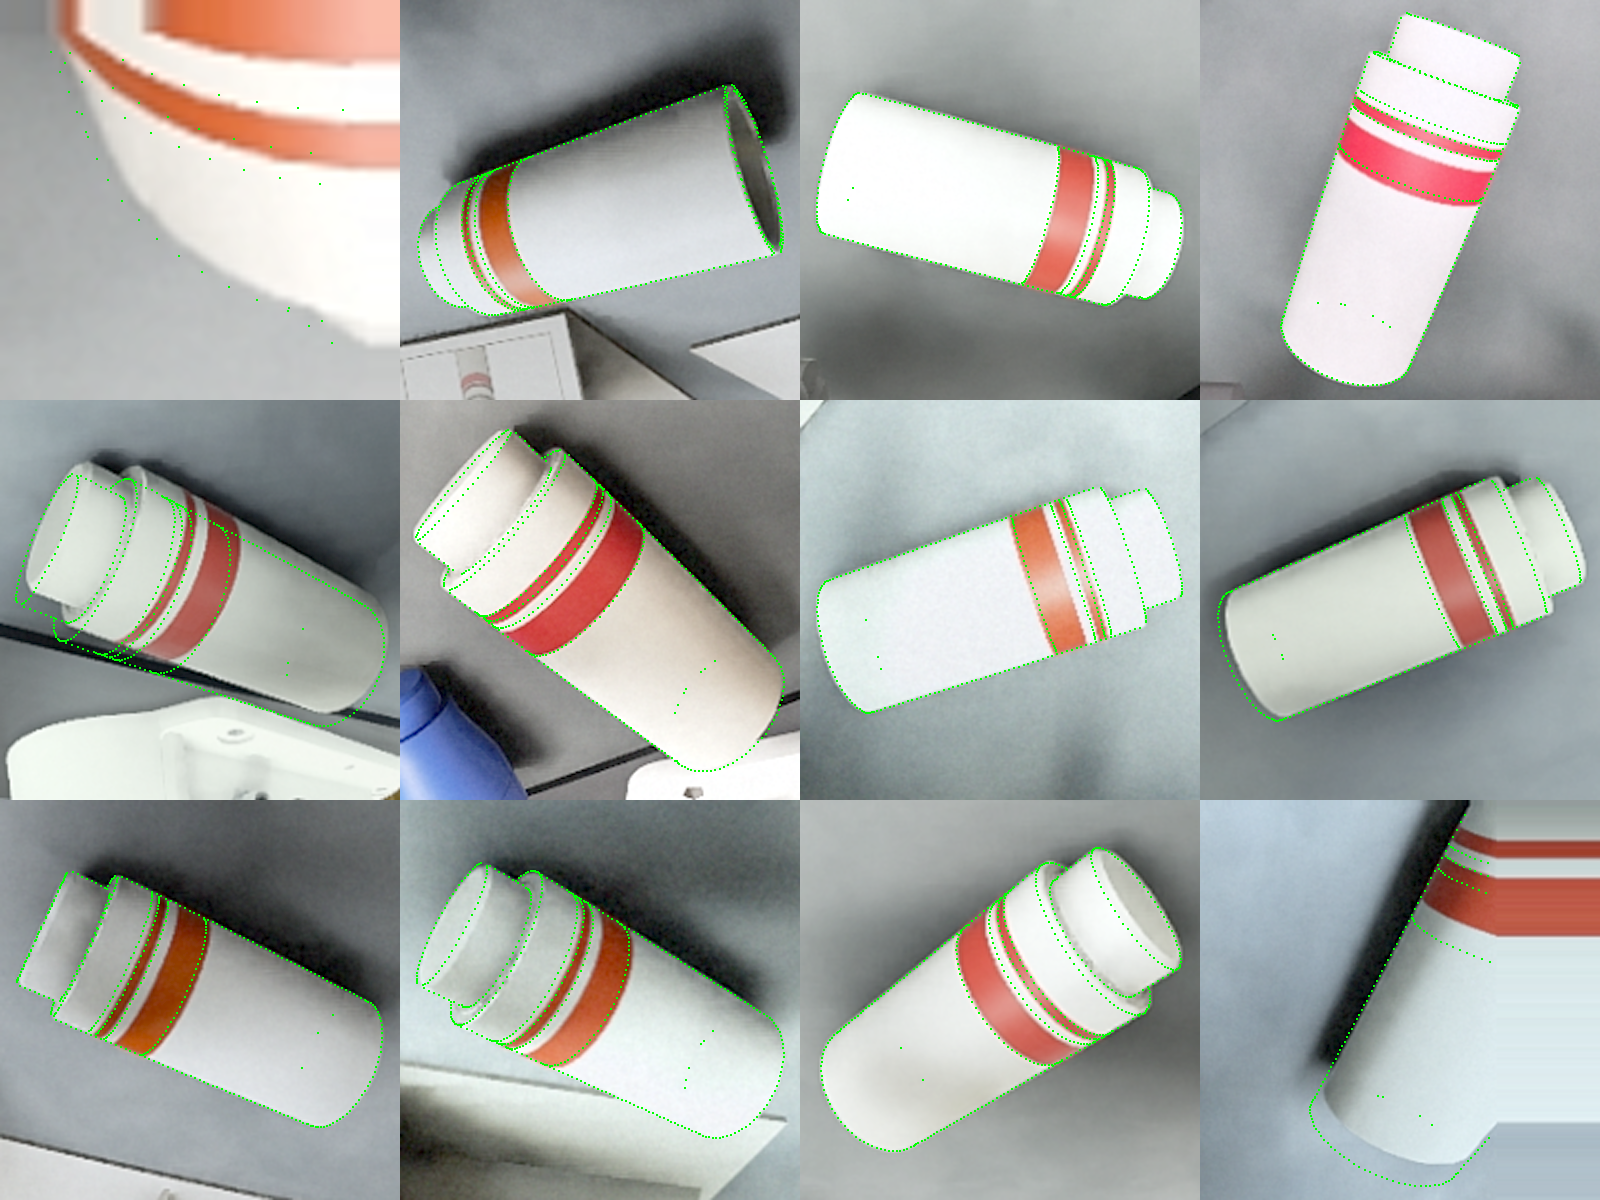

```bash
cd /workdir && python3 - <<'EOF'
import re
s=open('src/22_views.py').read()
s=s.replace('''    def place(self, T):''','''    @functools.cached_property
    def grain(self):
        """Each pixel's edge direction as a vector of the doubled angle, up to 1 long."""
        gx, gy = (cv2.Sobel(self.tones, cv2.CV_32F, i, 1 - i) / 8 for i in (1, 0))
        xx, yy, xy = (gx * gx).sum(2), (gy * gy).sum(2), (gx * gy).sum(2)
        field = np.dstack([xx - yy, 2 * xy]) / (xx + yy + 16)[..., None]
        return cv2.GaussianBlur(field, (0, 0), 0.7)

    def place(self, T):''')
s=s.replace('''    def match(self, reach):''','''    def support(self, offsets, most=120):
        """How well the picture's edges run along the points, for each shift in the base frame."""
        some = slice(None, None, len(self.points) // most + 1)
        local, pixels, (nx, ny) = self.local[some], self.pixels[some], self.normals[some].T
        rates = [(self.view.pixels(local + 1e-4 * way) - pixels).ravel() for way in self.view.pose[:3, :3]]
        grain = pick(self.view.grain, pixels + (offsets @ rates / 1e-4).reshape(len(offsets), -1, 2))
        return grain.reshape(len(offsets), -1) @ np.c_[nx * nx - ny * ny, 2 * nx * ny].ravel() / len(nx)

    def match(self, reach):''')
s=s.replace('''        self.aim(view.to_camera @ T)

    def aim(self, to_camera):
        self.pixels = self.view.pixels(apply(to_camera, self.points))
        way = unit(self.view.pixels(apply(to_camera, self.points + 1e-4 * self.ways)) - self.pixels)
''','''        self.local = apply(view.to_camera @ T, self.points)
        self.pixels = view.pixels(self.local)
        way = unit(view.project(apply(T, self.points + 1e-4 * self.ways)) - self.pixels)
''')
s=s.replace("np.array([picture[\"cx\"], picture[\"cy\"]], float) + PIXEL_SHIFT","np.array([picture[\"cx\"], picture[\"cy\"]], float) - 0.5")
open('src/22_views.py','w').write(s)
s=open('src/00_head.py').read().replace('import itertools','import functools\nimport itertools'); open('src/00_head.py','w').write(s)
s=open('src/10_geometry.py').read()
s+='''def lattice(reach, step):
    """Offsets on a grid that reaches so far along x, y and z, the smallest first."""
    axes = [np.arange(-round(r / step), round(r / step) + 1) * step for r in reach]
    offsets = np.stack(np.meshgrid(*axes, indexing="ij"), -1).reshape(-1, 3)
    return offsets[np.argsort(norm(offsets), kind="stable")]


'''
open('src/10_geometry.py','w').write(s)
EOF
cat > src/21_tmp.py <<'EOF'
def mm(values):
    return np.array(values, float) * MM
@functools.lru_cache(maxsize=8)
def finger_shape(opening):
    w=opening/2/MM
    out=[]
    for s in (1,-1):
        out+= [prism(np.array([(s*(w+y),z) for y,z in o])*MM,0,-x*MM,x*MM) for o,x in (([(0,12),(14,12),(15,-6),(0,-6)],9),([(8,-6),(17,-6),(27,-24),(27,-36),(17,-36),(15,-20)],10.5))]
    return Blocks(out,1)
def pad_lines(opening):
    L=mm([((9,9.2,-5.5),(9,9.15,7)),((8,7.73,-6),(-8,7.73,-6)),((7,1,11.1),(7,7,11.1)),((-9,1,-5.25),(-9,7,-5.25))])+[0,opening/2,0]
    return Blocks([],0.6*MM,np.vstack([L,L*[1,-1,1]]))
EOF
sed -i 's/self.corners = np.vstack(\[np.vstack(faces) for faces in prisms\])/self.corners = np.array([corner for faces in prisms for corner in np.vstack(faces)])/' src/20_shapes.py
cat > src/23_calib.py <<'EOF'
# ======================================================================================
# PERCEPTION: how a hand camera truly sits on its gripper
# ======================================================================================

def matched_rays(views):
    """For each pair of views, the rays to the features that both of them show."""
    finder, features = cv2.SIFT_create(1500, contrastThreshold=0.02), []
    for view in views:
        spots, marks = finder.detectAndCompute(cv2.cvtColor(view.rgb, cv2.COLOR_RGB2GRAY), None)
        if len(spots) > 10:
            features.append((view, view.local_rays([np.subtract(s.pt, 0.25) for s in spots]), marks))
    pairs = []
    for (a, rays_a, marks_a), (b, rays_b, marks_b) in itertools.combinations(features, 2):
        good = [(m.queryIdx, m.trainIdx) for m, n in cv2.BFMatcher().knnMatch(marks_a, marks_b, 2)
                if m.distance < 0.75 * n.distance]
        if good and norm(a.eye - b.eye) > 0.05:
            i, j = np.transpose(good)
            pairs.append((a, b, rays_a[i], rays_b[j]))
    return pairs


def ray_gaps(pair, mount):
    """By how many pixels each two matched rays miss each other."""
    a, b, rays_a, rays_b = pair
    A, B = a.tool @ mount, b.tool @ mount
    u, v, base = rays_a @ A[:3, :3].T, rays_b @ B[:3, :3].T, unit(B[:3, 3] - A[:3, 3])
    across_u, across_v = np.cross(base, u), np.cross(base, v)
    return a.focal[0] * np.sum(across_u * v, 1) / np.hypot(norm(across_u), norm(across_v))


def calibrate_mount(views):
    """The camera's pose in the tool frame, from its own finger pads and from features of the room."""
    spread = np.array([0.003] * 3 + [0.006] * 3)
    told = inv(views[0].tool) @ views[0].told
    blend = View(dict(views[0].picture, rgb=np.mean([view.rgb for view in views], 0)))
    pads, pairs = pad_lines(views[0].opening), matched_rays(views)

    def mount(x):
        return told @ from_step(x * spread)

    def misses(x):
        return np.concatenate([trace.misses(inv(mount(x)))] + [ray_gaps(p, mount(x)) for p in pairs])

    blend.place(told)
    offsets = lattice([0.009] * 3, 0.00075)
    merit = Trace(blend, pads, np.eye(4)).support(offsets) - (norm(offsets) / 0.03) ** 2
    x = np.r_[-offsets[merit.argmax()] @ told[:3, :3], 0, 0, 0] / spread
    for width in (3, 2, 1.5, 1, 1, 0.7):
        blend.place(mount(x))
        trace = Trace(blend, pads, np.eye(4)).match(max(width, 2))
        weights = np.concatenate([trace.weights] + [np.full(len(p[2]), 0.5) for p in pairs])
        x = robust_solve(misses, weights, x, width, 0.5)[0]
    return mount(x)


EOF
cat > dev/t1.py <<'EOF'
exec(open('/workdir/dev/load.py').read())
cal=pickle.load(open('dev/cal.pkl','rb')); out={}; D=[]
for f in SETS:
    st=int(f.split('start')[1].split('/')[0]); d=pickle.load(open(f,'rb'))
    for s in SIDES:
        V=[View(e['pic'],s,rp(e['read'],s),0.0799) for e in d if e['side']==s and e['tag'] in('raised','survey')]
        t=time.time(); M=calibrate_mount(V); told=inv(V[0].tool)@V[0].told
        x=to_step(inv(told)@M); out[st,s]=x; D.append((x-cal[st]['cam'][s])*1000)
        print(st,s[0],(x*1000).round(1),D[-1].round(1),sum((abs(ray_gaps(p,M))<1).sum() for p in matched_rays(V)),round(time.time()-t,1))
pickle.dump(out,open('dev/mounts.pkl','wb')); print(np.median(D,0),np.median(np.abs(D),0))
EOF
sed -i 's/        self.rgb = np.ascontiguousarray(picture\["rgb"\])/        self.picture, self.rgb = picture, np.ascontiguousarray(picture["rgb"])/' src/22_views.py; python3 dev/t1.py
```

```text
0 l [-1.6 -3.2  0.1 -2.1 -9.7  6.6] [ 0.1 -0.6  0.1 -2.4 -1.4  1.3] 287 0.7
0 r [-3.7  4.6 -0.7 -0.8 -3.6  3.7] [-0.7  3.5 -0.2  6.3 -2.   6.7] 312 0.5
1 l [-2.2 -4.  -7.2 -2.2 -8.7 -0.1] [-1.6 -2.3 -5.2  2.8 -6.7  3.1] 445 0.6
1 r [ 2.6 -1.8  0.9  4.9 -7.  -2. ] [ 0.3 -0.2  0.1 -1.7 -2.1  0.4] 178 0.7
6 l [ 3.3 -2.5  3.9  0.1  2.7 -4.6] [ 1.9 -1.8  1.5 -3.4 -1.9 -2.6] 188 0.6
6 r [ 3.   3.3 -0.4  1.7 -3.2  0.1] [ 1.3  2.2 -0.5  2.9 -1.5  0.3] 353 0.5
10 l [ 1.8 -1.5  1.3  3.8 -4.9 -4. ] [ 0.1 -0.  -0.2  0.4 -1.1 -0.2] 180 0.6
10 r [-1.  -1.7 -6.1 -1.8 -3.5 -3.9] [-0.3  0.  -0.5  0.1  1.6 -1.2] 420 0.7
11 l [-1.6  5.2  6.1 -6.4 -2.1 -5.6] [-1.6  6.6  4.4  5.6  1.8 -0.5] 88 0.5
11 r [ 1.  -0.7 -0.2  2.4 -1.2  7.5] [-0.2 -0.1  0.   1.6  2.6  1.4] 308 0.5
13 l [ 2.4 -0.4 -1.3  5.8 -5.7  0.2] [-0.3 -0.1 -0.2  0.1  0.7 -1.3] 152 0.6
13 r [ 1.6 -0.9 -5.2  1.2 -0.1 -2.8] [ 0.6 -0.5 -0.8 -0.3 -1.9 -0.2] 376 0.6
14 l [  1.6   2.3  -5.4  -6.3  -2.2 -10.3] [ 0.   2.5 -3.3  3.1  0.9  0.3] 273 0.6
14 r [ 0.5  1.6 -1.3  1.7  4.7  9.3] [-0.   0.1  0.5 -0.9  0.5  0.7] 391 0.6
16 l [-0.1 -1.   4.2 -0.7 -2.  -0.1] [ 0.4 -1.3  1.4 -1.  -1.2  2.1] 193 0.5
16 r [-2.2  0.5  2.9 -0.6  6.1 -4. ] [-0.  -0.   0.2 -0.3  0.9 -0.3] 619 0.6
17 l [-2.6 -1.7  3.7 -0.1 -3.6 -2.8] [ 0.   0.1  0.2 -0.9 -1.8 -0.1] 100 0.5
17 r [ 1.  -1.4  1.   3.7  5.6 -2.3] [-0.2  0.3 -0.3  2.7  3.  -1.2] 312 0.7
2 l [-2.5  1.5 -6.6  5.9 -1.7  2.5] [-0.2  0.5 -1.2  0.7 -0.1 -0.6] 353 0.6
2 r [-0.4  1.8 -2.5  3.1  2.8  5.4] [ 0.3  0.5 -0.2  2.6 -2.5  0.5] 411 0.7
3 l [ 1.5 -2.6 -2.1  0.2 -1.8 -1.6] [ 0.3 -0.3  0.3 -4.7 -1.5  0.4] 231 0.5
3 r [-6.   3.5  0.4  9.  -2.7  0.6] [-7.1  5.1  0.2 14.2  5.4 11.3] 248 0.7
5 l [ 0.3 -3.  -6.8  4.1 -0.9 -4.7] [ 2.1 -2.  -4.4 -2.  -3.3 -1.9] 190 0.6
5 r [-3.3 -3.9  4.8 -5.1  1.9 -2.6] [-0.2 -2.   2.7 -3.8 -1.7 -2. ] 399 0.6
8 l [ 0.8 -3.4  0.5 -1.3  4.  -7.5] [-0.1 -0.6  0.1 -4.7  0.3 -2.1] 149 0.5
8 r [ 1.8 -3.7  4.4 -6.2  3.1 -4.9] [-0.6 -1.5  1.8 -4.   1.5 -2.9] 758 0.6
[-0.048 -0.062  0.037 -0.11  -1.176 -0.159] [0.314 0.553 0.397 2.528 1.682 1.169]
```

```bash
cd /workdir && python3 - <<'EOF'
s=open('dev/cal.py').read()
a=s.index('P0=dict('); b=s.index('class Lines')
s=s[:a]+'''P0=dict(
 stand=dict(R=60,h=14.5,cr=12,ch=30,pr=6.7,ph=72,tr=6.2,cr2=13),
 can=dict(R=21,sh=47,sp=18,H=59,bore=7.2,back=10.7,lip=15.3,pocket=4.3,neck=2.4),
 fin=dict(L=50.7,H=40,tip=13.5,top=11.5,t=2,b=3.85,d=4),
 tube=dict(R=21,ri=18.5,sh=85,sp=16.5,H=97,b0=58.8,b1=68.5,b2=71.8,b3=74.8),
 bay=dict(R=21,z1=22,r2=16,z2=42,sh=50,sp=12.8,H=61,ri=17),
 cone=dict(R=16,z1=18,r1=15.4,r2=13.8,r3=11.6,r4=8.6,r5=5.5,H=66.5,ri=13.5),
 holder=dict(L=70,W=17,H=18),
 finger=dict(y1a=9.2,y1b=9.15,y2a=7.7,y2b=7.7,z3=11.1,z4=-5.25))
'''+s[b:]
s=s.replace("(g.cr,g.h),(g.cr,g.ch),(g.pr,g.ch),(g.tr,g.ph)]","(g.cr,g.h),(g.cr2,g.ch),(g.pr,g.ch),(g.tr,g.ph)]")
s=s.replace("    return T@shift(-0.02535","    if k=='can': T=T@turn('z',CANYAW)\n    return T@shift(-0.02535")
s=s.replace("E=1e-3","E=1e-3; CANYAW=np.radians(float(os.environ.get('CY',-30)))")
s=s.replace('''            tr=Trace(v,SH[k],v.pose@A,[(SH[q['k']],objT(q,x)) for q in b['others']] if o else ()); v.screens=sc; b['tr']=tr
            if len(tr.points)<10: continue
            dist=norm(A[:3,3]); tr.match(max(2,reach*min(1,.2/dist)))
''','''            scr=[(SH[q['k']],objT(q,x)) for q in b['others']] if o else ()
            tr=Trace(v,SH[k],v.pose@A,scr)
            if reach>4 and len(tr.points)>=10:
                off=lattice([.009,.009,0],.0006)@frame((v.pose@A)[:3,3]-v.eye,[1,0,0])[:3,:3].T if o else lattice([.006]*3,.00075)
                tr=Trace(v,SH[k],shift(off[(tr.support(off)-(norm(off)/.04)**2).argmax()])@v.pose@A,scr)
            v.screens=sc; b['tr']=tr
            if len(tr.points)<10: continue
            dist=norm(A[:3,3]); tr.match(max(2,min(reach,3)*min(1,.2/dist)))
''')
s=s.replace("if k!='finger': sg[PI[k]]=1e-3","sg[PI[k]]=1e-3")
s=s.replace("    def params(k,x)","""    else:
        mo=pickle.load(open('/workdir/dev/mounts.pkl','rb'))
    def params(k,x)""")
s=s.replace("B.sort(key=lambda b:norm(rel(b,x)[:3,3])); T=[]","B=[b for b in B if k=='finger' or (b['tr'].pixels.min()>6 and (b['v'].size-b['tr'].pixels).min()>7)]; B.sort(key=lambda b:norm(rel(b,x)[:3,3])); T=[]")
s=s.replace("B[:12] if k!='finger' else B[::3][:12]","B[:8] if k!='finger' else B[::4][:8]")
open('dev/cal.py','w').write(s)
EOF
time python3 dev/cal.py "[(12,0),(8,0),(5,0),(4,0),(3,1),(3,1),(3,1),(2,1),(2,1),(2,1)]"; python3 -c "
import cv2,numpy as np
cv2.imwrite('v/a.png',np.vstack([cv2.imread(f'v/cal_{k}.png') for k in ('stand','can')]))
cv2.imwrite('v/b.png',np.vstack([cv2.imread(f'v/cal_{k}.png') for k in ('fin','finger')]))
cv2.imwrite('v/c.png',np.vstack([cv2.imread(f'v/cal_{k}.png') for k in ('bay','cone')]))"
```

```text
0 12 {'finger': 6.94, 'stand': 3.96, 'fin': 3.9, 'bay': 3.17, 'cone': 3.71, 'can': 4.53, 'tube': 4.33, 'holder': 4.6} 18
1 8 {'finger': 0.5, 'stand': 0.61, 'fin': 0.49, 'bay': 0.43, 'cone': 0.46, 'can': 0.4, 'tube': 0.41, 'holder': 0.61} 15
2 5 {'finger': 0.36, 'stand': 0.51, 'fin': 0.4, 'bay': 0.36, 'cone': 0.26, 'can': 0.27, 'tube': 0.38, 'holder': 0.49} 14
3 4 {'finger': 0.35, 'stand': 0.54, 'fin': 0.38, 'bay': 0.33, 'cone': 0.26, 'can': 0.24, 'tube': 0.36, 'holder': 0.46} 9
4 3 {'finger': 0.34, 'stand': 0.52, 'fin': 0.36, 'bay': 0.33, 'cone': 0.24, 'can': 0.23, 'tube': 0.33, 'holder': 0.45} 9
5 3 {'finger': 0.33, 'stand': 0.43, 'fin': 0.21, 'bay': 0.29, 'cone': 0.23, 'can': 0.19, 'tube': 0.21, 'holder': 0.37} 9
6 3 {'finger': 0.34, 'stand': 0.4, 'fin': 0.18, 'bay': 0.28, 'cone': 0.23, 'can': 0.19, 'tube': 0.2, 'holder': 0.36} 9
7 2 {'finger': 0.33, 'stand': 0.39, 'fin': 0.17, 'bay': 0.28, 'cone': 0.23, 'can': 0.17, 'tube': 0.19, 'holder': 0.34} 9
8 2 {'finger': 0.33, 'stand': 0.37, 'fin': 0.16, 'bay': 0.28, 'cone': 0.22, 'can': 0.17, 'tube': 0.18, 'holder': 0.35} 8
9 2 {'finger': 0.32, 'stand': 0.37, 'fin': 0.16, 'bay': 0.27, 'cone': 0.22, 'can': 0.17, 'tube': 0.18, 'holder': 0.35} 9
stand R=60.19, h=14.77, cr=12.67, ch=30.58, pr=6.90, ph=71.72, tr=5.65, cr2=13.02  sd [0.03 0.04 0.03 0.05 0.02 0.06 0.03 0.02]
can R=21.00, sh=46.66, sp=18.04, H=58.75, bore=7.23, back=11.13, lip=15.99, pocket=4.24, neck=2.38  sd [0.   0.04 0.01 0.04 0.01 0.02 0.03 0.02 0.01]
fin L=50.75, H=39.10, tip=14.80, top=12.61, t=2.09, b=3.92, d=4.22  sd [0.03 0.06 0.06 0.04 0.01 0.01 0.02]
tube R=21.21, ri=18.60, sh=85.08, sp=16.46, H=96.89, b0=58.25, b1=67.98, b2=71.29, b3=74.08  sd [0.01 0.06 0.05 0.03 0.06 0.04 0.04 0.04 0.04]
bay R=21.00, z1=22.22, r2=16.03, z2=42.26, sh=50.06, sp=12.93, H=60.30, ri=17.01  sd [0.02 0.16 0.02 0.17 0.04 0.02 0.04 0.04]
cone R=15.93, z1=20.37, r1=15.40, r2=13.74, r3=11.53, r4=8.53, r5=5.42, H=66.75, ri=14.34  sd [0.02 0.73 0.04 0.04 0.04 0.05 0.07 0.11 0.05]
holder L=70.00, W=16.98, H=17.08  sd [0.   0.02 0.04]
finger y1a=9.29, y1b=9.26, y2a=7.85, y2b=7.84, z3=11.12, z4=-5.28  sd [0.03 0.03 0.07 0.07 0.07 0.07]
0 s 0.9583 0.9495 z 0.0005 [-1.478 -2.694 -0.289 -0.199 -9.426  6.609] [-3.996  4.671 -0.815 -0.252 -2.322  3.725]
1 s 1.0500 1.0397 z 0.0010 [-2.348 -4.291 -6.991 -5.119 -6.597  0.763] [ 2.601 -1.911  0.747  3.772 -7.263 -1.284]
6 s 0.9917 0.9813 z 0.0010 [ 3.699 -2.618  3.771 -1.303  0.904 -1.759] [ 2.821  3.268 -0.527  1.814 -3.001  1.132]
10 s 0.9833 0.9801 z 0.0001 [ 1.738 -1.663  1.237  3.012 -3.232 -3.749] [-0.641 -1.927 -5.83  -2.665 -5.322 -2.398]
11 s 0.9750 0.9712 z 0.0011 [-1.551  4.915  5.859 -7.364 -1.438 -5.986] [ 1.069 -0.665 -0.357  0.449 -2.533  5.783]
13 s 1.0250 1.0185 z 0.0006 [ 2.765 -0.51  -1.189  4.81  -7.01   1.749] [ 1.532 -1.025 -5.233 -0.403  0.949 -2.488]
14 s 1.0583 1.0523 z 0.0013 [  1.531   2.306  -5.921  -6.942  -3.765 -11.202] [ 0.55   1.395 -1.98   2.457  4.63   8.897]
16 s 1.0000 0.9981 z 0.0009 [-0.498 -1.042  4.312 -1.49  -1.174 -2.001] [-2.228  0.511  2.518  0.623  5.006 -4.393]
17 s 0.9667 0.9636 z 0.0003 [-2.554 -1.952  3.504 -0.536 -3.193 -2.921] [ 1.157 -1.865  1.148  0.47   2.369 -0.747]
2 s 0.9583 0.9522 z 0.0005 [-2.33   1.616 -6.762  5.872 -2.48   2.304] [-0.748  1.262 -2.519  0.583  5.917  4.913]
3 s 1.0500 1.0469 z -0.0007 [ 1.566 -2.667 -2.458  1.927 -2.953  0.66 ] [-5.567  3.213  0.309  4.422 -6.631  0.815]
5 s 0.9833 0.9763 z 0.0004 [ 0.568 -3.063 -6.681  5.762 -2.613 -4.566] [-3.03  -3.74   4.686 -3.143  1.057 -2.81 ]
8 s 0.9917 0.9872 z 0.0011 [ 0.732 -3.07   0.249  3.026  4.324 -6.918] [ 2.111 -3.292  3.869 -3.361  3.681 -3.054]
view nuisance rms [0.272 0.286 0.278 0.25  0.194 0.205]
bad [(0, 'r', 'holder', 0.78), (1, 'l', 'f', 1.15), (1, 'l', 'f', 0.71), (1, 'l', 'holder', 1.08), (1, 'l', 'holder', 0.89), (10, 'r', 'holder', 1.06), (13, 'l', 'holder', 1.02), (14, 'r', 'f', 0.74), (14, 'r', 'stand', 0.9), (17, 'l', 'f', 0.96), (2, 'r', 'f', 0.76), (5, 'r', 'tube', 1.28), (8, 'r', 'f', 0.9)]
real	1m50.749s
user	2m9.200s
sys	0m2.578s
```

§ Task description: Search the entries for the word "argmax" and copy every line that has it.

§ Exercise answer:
    x = np.r_[-offsets[merit.argmax()] @ told[:3, :3], 0, 0, 0] / spread
                tr=Trace(v,SH[k],shift(off[(tr.support(off)-(norm(off)/.04)**2).argmax()])@v.pose@A,scr)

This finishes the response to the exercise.